This Week's Opening Thought: January 8, 2024

Image description: A picture of a Nintendo Wii video game console jutting from the top of a cardboard box. The box has the words "this together" scrawled on one panel in black marker. The image is preceded by the phrase, "My brain when people of pallor in leadership roles are like, "We are in this together!"

This week's opening thought for people of pallor in leadership roles: No, we are not "in this together." No matter what you say or how you say it, you will not sway me into believing that when it comes to equity, active anti-racism, anti-oppression, and dismantling white supremacy, we are "in this together." We cannot be "in this together" because we do not share the same stakes and potential consequences while "in this."

Your life isn't at stake. Your livelihood and career aren't at stake. Your safety on multiple levels is not at stake. And all that is something that so many "well-meaning" un-melanated professionals with power and positionality in organizations don't want to digest and understand.

You can't be my ally, accomplice, homey, advocate, friend, acquaintance, or nothing without being willing to legitimately understand and acknowledge that we are "in this together" while on two separate train tracks of your ancestor's creation going in the same direction.

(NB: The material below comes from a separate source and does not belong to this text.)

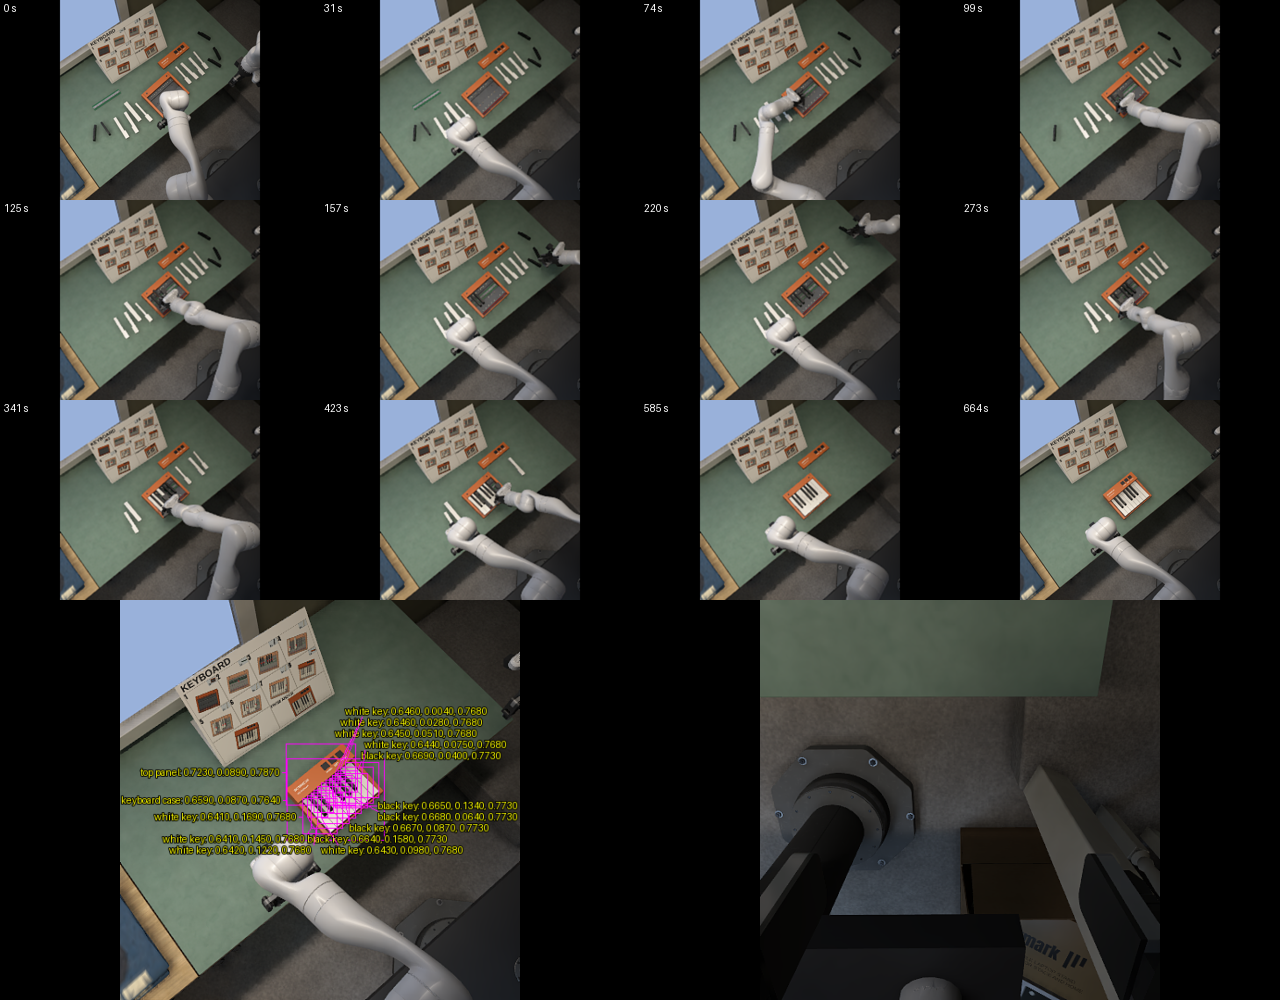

Most of y'all prefer the tracks to be running adjacent to one another because y'all ain't ready to build a track connector to come over to our track and learn, unlearn, and unpack your indoctrination into white supremacist ideology. You want to be able to occasionally look over from your train car to watch the trauma unfold, then pull your shade down and continue enjoying the ride. You only want to know of our pain enough to say that you know on the most surface levels.

Hit me up when you're ready and willing to be "in this together" beyond a sentence that sounds nice coming out of your mouth that strokes your indoctrination into the good/bad binary.

Until you do right by me, may you suck at Mario Kart 'til infinity and beyond.

[Image description: A picture of a Nintendo Wii video game console jutting from the top of a cardboard box. The box has the words "this together" scrawled on one panel in black marker. The image is preceded by the phrase, "My brain when people of pallor in leadership roles are like, "We are in this together!"]

This Week's Opening Thought: January 1, 2024

Image description: An image of the Dateline NBC logo imposed in front of a NYC backdrop.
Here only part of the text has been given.